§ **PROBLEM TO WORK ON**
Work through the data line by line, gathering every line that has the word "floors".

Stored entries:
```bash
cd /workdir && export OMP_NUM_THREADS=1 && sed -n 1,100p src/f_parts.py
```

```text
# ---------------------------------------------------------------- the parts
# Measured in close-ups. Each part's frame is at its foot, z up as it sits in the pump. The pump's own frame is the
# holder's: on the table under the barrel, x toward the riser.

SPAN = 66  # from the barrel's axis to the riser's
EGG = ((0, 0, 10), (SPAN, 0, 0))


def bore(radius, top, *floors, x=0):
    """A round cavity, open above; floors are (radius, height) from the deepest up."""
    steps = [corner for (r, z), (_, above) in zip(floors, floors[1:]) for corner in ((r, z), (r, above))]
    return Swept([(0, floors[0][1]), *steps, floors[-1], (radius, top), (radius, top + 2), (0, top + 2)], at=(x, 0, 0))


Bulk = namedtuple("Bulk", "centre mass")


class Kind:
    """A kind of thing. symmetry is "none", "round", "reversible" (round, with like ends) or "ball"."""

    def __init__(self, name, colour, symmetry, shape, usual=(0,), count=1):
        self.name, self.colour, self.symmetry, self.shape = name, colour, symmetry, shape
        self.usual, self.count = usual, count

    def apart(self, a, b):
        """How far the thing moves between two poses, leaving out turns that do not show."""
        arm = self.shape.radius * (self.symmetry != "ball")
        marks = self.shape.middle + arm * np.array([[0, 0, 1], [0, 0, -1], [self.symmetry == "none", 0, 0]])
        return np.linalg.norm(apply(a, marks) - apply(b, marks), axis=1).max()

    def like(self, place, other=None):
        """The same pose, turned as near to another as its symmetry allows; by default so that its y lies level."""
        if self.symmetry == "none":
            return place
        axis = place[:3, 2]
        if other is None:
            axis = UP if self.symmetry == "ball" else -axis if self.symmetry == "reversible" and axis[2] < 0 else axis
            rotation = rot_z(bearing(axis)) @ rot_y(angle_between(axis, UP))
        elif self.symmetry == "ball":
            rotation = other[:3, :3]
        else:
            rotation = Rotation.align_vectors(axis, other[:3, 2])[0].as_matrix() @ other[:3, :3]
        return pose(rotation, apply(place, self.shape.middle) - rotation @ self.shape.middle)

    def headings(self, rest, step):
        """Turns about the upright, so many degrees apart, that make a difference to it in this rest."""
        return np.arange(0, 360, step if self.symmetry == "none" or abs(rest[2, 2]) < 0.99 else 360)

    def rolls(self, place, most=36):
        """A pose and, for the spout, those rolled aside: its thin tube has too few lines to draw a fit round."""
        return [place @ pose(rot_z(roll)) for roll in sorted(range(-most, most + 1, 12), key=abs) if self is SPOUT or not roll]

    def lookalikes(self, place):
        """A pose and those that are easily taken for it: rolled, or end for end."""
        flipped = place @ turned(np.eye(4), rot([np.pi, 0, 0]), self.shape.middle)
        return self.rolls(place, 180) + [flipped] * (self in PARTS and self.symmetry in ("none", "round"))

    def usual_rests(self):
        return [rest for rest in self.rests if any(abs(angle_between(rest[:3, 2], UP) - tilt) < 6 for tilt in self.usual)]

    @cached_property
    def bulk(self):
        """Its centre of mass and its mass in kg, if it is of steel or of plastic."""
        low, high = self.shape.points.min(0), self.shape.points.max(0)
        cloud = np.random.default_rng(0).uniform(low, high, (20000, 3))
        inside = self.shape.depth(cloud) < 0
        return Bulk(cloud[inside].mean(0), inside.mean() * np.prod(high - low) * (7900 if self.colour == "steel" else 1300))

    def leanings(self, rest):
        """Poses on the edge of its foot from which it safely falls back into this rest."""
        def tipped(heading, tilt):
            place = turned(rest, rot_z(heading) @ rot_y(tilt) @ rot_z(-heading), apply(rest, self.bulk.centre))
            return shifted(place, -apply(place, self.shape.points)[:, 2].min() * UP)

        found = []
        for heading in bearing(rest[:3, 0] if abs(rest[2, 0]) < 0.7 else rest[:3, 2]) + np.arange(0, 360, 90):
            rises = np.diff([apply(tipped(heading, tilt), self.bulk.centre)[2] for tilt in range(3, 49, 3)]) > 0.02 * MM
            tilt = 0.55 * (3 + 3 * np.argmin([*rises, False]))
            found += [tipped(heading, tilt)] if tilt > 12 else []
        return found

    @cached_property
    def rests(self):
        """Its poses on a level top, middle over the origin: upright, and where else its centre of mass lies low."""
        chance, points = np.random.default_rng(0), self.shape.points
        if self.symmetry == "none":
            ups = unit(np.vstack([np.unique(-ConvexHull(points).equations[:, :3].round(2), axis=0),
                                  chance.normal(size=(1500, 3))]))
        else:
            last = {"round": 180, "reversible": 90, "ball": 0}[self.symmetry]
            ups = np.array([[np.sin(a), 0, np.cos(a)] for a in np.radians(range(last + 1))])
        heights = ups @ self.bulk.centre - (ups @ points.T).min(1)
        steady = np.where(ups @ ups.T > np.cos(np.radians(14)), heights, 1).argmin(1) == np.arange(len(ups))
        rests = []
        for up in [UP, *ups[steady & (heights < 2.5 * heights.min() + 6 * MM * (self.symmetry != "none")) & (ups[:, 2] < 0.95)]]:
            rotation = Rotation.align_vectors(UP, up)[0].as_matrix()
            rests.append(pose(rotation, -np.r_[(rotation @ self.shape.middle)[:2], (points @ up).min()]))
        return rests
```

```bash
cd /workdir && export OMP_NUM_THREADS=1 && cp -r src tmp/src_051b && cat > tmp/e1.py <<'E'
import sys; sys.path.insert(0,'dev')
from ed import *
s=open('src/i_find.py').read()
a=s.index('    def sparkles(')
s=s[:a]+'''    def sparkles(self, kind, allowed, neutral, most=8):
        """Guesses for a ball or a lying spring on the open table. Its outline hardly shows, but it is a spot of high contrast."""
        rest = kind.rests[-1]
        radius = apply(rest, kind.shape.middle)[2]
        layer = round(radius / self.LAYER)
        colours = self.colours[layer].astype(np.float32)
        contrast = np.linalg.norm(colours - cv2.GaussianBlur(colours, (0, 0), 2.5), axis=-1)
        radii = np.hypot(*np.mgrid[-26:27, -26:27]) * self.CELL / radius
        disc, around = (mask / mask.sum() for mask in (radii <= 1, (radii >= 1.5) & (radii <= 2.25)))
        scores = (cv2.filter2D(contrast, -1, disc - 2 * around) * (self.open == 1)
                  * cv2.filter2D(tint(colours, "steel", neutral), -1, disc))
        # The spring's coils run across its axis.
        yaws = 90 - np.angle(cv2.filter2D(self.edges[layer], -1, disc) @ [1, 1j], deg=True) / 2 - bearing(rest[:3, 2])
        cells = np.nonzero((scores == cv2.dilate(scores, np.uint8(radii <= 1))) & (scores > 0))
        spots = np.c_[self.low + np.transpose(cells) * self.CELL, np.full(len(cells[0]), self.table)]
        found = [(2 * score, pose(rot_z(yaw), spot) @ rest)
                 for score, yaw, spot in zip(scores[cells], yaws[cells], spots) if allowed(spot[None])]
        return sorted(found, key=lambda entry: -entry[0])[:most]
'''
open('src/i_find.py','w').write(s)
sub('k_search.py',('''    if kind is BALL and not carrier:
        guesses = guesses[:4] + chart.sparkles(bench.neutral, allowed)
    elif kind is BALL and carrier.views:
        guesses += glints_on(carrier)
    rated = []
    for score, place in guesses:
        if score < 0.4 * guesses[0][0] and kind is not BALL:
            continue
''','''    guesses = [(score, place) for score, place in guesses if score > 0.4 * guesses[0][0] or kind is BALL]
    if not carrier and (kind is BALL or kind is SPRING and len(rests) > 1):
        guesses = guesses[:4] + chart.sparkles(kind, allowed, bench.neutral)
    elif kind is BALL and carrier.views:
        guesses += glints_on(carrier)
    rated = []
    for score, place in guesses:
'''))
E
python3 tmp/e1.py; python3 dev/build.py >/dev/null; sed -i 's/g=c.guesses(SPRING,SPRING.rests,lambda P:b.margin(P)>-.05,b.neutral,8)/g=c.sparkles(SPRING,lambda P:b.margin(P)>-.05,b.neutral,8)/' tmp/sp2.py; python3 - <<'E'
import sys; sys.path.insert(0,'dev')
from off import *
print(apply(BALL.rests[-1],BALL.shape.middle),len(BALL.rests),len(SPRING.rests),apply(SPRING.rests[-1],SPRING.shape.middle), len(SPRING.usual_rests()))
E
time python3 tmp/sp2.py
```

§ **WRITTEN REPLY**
def bore(radius, top, *floors, x=0):
    """A round cavity, open above; floors are (radius, height) from the deepest up."""
    steps = [corner for (r, z), (_, above) in zip(floors, floors[1:]) for corner in ((r, z), (r, above))]
    return Swept([(0, floors[0][1]), *steps, floors[-1], (radius, top), (radius, top + 2), (0, top + 2)], at=(x, 0, 0))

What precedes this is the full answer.